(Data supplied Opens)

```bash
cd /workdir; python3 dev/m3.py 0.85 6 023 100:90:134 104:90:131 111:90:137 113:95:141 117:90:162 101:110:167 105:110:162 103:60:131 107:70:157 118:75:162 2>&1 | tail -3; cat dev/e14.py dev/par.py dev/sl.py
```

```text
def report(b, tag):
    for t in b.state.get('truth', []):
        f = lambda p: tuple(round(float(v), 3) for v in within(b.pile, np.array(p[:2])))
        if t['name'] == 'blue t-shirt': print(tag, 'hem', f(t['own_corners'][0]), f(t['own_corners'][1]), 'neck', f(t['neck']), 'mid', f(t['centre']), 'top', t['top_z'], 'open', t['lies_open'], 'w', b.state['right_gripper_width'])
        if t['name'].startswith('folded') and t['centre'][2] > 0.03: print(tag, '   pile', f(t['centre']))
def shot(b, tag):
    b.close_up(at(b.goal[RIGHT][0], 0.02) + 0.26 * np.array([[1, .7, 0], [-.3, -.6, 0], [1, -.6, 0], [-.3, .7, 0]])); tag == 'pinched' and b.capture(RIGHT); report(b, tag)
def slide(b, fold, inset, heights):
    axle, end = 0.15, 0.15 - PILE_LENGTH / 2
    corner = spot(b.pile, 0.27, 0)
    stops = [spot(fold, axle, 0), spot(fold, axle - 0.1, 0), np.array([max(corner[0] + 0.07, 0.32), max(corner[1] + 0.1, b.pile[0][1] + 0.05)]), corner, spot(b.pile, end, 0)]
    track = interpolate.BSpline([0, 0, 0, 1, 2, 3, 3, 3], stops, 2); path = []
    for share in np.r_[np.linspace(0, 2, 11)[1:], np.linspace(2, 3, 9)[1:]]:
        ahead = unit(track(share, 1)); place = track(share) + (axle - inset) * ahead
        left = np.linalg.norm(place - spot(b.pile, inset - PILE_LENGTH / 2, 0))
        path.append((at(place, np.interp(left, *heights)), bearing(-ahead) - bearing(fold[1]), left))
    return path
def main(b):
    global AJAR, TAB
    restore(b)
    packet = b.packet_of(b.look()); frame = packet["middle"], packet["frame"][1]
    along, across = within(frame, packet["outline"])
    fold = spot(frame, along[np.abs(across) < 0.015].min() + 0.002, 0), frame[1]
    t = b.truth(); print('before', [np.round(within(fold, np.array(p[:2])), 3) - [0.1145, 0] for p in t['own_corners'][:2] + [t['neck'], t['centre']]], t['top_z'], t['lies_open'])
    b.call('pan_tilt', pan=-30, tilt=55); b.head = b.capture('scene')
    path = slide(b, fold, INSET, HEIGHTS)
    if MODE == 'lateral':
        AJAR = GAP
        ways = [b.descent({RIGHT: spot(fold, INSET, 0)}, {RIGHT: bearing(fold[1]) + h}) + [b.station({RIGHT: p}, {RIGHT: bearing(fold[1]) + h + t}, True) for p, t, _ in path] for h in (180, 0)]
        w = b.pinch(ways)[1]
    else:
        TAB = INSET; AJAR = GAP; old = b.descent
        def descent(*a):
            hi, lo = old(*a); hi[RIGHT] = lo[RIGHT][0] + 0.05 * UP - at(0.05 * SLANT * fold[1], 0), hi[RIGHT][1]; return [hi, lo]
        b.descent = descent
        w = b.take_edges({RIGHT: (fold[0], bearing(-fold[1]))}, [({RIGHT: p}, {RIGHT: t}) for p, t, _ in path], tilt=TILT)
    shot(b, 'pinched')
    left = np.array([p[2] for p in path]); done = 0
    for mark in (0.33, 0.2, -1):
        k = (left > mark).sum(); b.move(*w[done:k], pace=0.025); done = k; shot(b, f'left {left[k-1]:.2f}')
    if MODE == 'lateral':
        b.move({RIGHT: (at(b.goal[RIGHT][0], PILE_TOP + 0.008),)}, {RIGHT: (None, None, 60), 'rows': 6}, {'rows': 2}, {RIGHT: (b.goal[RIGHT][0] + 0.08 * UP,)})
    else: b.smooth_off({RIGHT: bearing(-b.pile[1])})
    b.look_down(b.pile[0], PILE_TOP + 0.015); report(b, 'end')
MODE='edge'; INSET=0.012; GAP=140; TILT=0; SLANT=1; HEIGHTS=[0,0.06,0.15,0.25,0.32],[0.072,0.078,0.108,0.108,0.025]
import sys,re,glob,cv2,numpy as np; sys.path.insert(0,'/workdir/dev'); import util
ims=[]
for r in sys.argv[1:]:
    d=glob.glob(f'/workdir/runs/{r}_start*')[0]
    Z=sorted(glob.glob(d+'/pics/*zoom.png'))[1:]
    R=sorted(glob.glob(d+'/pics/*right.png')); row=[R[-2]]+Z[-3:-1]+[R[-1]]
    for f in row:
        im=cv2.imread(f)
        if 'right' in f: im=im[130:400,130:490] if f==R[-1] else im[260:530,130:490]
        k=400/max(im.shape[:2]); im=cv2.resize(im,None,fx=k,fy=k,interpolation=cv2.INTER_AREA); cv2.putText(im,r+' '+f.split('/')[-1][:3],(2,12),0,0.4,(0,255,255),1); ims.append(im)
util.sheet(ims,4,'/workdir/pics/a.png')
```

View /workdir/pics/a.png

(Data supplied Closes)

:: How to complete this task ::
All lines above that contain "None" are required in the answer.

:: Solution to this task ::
        b.move({RIGHT: (at(b.goal[RIGHT][0], PILE_TOP + 0.008),)}, {RIGHT: (None, None, 60), 'rows': 6}, {'rows': 2}, {RIGHT: (b.goal[RIGHT][0] + 0.08 * UP,)})
        k=400/max(im.shape[:2]); im=cv2.resize(im,None,fx=k,fy=k,interpolation=cv2.INTER_AREA); cv2.putText(im,r+' '+f.split('/')[-1][:3],(2,12),0,0.4,(0,255,255),1); ims.append(im)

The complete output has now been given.